E proprio in compagnia di Scaroni (cugino della craxiana doc anni ’80 Margherita Boniver) approdiamo a casa Saipem. Dove tre mesi fa ha fatto il suo trionfale ingresso nell’azionariato il Fondo Strategico controllato da Cdp, con l’acquisizione del 12,5 per cento. Tutto ciò nonostante la bellezza di tre inchieste per corruzione internazionale sul groppone (appalti in Nigeria, Algeria e Brasile), di cui la Voce ha fornito ampi dettagli in altre inchieste, e i continui tonfi in Borsa. L’ultimo, pesantissimo crollo, il 22 gennaio; e l’azienda alle prese con l’aumento di capitale e le strategiche decisioni sul prezzo del titolo. Risultato dell’operazione: per gli investitori si è registrata una perdita record, pari al 38 per cento, cui si aggiunge un’identica percentuale per il maxi sconto deciso (tra non pochi contrasti interni) al fine di sostenere le vendite azionarie. Tenuto presente l’andamento in picchiata nel prezzo del greggio, il valore di Saipem sul mercato ha perso oltre i due terzi: da Guiness dei primati. “Ciò rende quasi irrealizzabile il piano industriale presentato a ottobre scorso dall’amministratore delegato Stefano Cao”, commenta Repubblica. In soccorso arrivano i pompieri del Corsera, sempre pronti ad esaltare le performance del colosso impiantistico: “il buon esito dell’operazione è garantito da un nutrito consorzio di banche”, sette sorelle del credito nazionale e internazionale, da Unicredit e Mediobanca, a Jp Morgan e Goldman Sachs.

Claudio Costamagna

Claudio Costamagna

Ma a suonare la fanfara è il neo super presidente di Cdp, Claudio Costamagna, una vita ai vertici di Goldman Sachs. Mentre il titolo sprofonda, il comandante suona la tromba: “Saipem risponde alle caratteristiche di un investimento stabile per Cdp. Si tratta di un’azienda ben gestita e con fondamentali solidi. Inoltre le notizie che arrivano dall’Iran potrebbero essere importanti”. Merito del taumaturgico incontro del premier Renzi con il capo iraniano Rouani? Di un magico coniglio che potrebbe uscire dal cilindro a base di quasi 2000 chilometri di oleodotto da realizzare nell’ex Persia e lavori per 4 miliardi di euro? Ecco le anticipazioni via Corsera, che potrebbero ridar fiato al titolo e ri-ossigenare le casse: “Saipem ha siglato due memorandum of understanding: uno con la National Iranian Gas Company, per una possibile collaborazione su progetti relativi a pipelines, e l’altro con la Persian Oil & Gas Development per una possibile collaborazione nei lavori di ammodernamento e potenziamento delle raffinerie di Pars Shariz e di Tabriz”. Memorandum d’intesa, progetti ‘possibili’: promesse alle quali difficilmente possono abboccare gli habitué di piazza Affari…

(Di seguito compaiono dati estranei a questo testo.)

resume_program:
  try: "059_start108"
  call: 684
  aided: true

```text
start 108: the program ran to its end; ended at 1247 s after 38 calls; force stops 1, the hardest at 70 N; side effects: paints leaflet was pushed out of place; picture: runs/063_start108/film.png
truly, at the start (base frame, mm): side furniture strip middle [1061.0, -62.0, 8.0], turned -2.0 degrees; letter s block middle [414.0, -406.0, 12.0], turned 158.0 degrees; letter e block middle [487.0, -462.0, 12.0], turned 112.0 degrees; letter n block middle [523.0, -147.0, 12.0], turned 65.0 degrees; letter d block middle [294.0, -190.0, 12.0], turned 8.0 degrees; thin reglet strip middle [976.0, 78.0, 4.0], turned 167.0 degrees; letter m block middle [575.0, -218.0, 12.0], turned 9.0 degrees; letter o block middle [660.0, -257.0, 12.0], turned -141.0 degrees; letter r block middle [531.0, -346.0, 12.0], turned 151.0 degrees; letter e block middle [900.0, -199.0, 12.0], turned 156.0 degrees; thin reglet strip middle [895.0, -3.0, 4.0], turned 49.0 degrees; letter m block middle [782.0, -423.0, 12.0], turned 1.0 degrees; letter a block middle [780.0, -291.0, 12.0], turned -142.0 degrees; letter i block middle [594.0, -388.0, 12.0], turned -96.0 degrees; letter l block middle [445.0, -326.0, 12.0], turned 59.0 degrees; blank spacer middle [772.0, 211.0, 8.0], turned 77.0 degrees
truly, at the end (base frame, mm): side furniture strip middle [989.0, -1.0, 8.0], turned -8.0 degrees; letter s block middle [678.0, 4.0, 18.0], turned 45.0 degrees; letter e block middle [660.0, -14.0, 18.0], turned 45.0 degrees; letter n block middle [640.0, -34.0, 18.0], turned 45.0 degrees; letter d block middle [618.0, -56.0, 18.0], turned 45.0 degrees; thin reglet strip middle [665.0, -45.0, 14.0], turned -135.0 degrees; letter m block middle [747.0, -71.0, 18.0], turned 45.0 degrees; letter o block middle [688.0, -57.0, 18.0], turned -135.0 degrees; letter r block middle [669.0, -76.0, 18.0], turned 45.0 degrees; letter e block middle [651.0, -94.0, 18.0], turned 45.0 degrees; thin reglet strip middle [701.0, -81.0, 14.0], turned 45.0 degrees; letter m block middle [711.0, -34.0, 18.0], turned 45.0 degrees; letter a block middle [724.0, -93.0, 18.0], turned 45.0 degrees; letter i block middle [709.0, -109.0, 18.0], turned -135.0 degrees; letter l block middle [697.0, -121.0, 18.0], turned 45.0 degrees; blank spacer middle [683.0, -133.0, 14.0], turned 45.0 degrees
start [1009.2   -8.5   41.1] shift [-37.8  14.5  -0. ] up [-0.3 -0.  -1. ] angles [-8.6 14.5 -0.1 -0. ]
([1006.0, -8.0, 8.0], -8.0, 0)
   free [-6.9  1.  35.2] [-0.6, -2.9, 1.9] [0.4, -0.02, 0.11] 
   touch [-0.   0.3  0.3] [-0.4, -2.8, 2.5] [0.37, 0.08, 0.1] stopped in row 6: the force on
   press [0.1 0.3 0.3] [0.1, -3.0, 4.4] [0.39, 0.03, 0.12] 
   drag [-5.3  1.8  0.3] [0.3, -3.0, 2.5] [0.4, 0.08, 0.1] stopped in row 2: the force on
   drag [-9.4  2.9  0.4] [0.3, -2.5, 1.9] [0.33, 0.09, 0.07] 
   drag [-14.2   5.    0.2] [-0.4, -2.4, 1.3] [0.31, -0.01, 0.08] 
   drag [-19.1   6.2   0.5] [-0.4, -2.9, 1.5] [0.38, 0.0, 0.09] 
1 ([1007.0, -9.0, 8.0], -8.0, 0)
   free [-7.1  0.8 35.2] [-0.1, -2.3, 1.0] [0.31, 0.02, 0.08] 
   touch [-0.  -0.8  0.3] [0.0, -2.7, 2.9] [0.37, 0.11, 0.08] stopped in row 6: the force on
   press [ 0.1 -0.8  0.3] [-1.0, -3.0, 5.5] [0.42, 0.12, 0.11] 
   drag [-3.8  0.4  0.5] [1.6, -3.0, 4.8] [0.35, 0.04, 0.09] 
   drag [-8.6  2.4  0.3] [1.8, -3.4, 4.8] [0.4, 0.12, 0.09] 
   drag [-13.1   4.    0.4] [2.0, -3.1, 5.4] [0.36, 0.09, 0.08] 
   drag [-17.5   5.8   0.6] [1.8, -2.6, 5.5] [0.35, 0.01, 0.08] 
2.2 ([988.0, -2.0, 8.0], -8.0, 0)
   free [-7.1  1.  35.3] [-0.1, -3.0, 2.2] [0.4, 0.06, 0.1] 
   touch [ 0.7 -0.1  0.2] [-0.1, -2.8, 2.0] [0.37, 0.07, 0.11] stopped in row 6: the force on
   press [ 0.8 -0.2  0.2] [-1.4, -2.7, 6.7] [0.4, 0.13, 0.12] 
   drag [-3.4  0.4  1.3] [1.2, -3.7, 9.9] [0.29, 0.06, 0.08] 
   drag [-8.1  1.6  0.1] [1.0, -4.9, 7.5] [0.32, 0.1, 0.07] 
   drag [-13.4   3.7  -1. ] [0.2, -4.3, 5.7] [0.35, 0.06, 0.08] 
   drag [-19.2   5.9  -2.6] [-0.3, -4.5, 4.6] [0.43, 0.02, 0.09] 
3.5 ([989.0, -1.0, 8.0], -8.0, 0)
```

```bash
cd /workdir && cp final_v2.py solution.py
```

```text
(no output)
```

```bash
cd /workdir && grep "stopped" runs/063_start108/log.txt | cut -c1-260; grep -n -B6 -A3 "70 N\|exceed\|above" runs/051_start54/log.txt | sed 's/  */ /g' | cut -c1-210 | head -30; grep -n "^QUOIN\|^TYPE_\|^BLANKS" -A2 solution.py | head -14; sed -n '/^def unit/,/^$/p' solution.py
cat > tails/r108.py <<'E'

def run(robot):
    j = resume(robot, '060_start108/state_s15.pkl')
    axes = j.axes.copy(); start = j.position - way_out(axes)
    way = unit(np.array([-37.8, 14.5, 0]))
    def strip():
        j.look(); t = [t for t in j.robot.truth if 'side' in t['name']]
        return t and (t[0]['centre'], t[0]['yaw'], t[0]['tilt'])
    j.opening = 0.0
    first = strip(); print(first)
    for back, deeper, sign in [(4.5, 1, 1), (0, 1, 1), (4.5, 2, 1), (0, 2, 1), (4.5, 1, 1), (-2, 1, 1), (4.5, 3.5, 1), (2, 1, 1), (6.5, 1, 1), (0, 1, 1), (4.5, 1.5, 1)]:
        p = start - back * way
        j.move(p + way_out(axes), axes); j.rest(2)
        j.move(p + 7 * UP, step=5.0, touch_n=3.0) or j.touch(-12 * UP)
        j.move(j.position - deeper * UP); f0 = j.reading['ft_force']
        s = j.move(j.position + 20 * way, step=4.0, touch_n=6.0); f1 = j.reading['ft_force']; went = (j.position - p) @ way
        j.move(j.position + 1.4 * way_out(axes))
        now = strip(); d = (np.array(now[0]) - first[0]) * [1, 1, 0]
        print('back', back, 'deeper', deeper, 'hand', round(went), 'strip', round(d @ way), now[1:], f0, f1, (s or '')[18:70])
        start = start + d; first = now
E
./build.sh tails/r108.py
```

Altro capitolo, uno dei must per i Renzi boys: “banda larga” per tutti, la democrazia che corre nell’etere. Da qui, il sempre caldo dossier Telecom, storicamente appetibile a partire dalla Colaninno-D’Alema story. Oggi in Cdp smentiscono ogni ipotesi di entrare in una scatola intricata e “pericolosa” come Telecom. Ma fino a ieri non era così, ricordando anche i casi delle ‘sorelle’ tedesca (con KfW socia di Deutsche Telekom) e francese (con CDC azionista di maggioranza in Orange, la ex France Telecom). E’ Costamagna in versione Babbo Natale a confermare sotto l’albero. Ecco cosa scrive Florina Capozzi il 17 dicembre per il Sole 24 Ore: “Cassa depositi e prestiti non esclude la possibilità di entrare nel capitale di Telecom Italia. Il presidente Costamagna lo ha detto chiaramente nel corso della presentazione del piano industriale di Cdp che annuncia 60 miliardi di investimento tra 2016 e 2020. Per la prima volta, l’ex banchiere di Goldman Sachs esce allo scoperto sul tema della fibra. E lo fa a via XX settembre, con accanto il ministro dell’Economia Pier Carlo Padoan e l’ad di Cdp Fabio Gallia. ‘Abbiamo due obiettivi – ha spiegato Costamagna – il primo è sostenere il governo nello sviluppo della banda ultralarga in tempi brevi, il secondo è valorizzare l’investimento in Metroweb’, la controllata Cdp attorno alla quale l’ex presidente Franco Bassanini avrebbe voluto costruire un ‘condominio di operatori’ per la fibra. Per il momento, però, sul tema della banda ultralarga, nulla è dato per scontato: Metroweb sta dialogando con Telecom, ma anche con Enel, Vodafone e Wind, come ha puntualizzato il banchiere sostenendo che si sceglierà la migliore opzione per favorire un rapido sviluppo della nuova rete in fibra”. “In base a quale criterio sarà ritenuta ‘migliore’ resta un mistero – commentano a piazza Affari – se è quello che ha portato all’operazione Saipem stiamo freschi. E staranno freschi soprattutto i risparmiatori, quelle migliaia di piccoli e piccolissimi risparmiatori che con i loro libretti postali alimentano ogni giorno una immensa liquidità pari alla stratosferica cifra di 250 miliardi di euro”.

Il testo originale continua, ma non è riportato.